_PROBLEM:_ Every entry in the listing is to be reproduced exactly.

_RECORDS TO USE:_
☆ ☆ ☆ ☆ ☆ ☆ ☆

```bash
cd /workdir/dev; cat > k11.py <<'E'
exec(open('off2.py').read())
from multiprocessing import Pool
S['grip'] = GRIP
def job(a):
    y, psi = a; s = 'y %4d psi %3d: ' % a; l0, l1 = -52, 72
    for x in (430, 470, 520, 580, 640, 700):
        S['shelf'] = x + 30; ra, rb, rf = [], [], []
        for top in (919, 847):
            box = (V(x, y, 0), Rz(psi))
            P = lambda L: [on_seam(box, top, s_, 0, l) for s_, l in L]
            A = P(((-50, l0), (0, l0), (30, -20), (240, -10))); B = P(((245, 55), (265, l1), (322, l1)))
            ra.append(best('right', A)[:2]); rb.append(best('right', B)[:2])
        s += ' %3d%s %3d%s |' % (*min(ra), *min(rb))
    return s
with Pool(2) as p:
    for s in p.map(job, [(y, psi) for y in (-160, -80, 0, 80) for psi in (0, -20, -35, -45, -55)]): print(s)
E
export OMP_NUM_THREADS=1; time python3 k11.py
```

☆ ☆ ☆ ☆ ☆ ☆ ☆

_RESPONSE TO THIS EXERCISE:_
```bash
cd /workdir/dev; cat > k11.py <<'E'
exec(open('off2.py').read())
from multiprocessing import Pool
S['grip'] = GRIP
def job(a):
    y, psi = a; s = 'y %4d psi %3d: ' % a; l0, l1 = -52, 72
    for x in (430, 470, 520, 580, 640, 700):
        S['shelf'] = x + 30; ra, rb, rf = [], [], []
        for top in (919, 847):
            box = (V(x, y, 0), Rz(psi))
            P = lambda L: [on_seam(box, top, s_, 0, l) for s_, l in L]
            A = P(((-50, l0), (0, l0), (30, -20), (240, -10))); B = P(((245, 55), (265, l1), (322, l1)))
            ra.append(best('right', A)[:2]); rb.append(best('right', B)[:2])
        s += ' %3d%s %3d%s |' % (*min(ra), *min(rb))
    return s
with Pool(2) as p:
    for s in p.map(job, [(y, psi) for y in (-160, -80, 0, 80) for psi in (0, -20, -35, -45, -55)]): print(s)
E
export OMP_NUM_THREADS=1; time python3 k11.py
```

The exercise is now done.